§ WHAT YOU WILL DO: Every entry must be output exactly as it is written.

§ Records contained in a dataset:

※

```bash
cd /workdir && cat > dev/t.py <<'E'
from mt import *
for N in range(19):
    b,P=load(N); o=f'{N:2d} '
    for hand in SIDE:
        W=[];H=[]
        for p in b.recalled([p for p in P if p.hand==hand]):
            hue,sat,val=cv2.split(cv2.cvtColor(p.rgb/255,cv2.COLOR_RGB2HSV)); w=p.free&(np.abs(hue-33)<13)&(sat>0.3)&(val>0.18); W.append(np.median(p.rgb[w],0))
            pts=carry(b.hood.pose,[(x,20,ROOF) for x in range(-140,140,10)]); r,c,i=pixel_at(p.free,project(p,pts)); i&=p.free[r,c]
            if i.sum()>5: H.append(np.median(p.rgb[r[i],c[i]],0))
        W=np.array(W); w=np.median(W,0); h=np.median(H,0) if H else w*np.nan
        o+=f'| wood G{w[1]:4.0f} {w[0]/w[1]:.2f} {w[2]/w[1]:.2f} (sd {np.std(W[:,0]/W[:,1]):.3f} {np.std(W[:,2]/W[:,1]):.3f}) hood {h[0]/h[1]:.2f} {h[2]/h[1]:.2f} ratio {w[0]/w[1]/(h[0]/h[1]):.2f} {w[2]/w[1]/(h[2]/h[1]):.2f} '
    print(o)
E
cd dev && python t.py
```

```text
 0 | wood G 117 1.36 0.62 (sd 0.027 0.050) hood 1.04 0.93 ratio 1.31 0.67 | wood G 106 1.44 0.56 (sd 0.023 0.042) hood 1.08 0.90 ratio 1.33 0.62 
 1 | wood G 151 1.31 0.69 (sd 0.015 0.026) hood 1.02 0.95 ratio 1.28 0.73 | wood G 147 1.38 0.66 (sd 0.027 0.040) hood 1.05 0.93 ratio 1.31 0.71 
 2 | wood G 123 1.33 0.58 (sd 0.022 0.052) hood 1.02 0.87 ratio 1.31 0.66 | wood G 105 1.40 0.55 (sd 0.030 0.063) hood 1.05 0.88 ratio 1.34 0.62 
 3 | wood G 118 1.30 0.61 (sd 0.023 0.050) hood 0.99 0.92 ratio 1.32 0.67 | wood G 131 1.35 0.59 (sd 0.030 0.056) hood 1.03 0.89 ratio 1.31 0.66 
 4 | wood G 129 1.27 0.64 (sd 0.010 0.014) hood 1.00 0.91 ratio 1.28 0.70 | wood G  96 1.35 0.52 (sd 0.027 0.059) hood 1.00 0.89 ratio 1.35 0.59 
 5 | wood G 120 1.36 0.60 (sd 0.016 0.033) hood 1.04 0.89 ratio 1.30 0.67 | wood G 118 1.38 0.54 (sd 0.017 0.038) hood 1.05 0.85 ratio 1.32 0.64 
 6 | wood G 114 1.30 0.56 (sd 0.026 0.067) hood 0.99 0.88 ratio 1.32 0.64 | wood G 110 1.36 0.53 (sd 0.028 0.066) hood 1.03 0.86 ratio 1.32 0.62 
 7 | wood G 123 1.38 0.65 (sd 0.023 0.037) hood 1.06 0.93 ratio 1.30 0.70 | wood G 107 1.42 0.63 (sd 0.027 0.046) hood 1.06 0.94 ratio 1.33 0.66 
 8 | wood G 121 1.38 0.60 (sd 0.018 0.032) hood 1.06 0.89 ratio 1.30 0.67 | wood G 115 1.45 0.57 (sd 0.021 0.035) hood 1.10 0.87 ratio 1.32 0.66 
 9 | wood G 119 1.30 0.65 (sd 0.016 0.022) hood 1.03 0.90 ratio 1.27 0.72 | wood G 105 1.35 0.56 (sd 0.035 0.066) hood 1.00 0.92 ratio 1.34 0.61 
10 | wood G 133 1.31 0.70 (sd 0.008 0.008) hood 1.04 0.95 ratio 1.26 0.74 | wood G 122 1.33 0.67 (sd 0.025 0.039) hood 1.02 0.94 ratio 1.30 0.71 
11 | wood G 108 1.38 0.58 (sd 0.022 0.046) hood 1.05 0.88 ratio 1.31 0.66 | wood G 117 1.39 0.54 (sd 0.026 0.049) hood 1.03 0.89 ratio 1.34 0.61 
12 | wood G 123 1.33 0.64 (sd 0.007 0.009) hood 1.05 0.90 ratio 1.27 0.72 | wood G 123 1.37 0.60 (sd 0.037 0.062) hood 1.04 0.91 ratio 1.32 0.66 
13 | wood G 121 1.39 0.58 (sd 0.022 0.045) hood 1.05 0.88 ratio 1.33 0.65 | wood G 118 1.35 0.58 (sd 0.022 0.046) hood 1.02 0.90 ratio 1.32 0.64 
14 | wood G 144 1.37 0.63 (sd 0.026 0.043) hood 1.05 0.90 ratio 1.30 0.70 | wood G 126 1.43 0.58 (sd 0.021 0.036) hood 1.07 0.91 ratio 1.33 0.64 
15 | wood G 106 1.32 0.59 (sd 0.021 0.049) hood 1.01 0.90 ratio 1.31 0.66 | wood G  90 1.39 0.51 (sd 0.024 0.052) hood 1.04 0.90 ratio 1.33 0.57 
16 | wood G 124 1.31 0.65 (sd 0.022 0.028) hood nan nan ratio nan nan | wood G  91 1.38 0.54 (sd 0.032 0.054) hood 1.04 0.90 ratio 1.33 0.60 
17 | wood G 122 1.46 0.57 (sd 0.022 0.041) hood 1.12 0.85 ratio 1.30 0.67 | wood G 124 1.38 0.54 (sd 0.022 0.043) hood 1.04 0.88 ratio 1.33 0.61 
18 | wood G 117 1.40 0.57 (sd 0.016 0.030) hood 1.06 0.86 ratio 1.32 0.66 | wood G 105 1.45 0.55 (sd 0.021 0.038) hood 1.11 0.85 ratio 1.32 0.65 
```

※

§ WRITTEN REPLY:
```bash
cd /workdir && cat > dev/t.py <<'E'
from mt import *
for N in range(19):
    b,P=load(N); o=f'{N:2d} '
    for hand in SIDE:
        W=[];H=[]
        for p in b.recalled([p for p in P if p.hand==hand]):
            hue,sat,val=cv2.split(cv2.cvtColor(p.rgb/255,cv2.COLOR_RGB2HSV)); w=p.free&(np.abs(hue-33)<13)&(sat>0.3)&(val>0.18); W.append(np.median(p.rgb[w],0))
            pts=carry(b.hood.pose,[(x,20,ROOF) for x in range(-140,140,10)]); r,c,i=pixel_at(p.free,project(p,pts)); i&=p.free[r,c]
            if i.sum()>5: H.append(np.median(p.rgb[r[i],c[i]],0))
        W=np.array(W); w=np.median(W,0); h=np.median(H,0) if H else w*np.nan
        o+=f'| wood G{w[1]:4.0f} {w[0]/w[1]:.2f} {w[2]/w[1]:.2f} (sd {np.std(W[:,0]/W[:,1]):.3f} {np.std(W[:,2]/W[:,1]):.3f}) hood {h[0]/h[1]:.2f} {h[2]/h[1]:.2f} ratio {w[0]/w[1]/(h[0]/h[1]):.2f} {w[2]/w[1]/(h[2]/h[1]):.2f} '
    print(o)
E
cd dev && python t.py
```

```text
 0 | wood G 117 1.36 0.62 (sd 0.027 0.050) hood 1.04 0.93 ratio 1.31 0.67 | wood G 106 1.44 0.56 (sd 0.023 0.042) hood 1.08 0.90 ratio 1.33 0.62 
 1 | wood G 151 1.31 0.69 (sd 0.015 0.026) hood 1.02 0.95 ratio 1.28 0.73 | wood G 147 1.38 0.66 (sd 0.027 0.040) hood 1.05 0.93 ratio 1.31 0.71 
 2 | wood G 123 1.33 0.58 (sd 0.022 0.052) hood 1.02 0.87 ratio 1.31 0.66 | wood G 105 1.40 0.55 (sd 0.030 0.063) hood 1.05 0.88 ratio 1.34 0.62 
 3 | wood G 118 1.30 0.61 (sd 0.023 0.050) hood 0.99 0.92 ratio 1.32 0.67 | wood G 131 1.35 0.59 (sd 0.030 0.056) hood 1.03 0.89 ratio 1.31 0.66 
 4 | wood G 129 1.27 0.64 (sd 0.010 0.014) hood 1.00 0.91 ratio 1.28 0.70 | wood G  96 1.35 0.52 (sd 0.027 0.059) hood 1.00 0.89 ratio 1.35 0.59 
 5 | wood G 120 1.36 0.60 (sd 0.016 0.033) hood 1.04 0.89 ratio 1.30 0.67 | wood G 118 1.38 0.54 (sd 0.017 0.038) hood 1.05 0.85 ratio 1.32 0.64 
 6 | wood G 114 1.30 0.56 (sd 0.026 0.067) hood 0.99 0.88 ratio 1.32 0.64 | wood G 110 1.36 0.53 (sd 0.028 0.066) hood 1.03 0.86 ratio 1.32 0.62 
 7 | wood G 123 1.38 0.65 (sd 0.023 0.037) hood 1.06 0.93 ratio 1.30 0.70 | wood G 107 1.42 0.63 (sd 0.027 0.046) hood 1.06 0.94 ratio 1.33 0.66 
 8 | wood G 121 1.38 0.60 (sd 0.018 0.032) hood 1.06 0.89 ratio 1.30 0.67 | wood G 115 1.45 0.57 (sd 0.021 0.035) hood 1.10 0.87 ratio 1.32 0.66 
 9 | wood G 119 1.30 0.65 (sd 0.016 0.022) hood 1.03 0.90 ratio 1.27 0.72 | wood G 105 1.35 0.56 (sd 0.035 0.066) hood 1.00 0.92 ratio 1.34 0.61 
10 | wood G 133 1.31 0.70 (sd 0.008 0.008) hood 1.04 0.95 ratio 1.26 0.74 | wood G 122 1.33 0.67 (sd 0.025 0.039) hood 1.02 0.94 ratio 1.30 0.71 
11 | wood G 108 1.38 0.58 (sd 0.022 0.046) hood 1.05 0.88 ratio 1.31 0.66 | wood G 117 1.39 0.54 (sd 0.026 0.049) hood 1.03 0.89 ratio 1.34 0.61 
12 | wood G 123 1.33 0.64 (sd 0.007 0.009) hood 1.05 0.90 ratio 1.27 0.72 | wood G 123 1.37 0.60 (sd 0.037 0.062) hood 1.04 0.91 ratio 1.32 0.66 
13 | wood G 121 1.39 0.58 (sd 0.022 0.045) hood 1.05 0.88 ratio 1.33 0.65 | wood G 118 1.35 0.58 (sd 0.022 0.046) hood 1.02 0.90 ratio 1.32 0.64 
14 | wood G 144 1.37 0.63 (sd 0.026 0.043) hood 1.05 0.90 ratio 1.30 0.70 | wood G 126 1.43 0.58 (sd 0.021 0.036) hood 1.07 0.91 ratio 1.33 0.64 
15 | wood G 106 1.32 0.59 (sd 0.021 0.049) hood 1.01 0.90 ratio 1.31 0.66 | wood G  90 1.39 0.51 (sd 0.024 0.052) hood 1.04 0.90 ratio 1.33 0.57 
16 | wood G 124 1.31 0.65 (sd 0.022 0.028) hood nan nan ratio nan nan | wood G  91 1.38 0.54 (sd 0.032 0.054) hood 1.04 0.90 ratio 1.33 0.60 
17 | wood G 122 1.46 0.57 (sd 0.022 0.041) hood 1.12 0.85 ratio 1.30 0.67 | wood G 124 1.38 0.54 (sd 0.022 0.043) hood 1.04 0.88 ratio 1.33 0.61 
18 | wood G 117 1.40 0.57 (sd 0.016 0.030) hood 1.06 0.86 ratio 1.32 0.66 | wood G 105 1.45 0.55 (sd 0.021 0.038) hood 1.11 0.85 ratio 1.32 0.65 
```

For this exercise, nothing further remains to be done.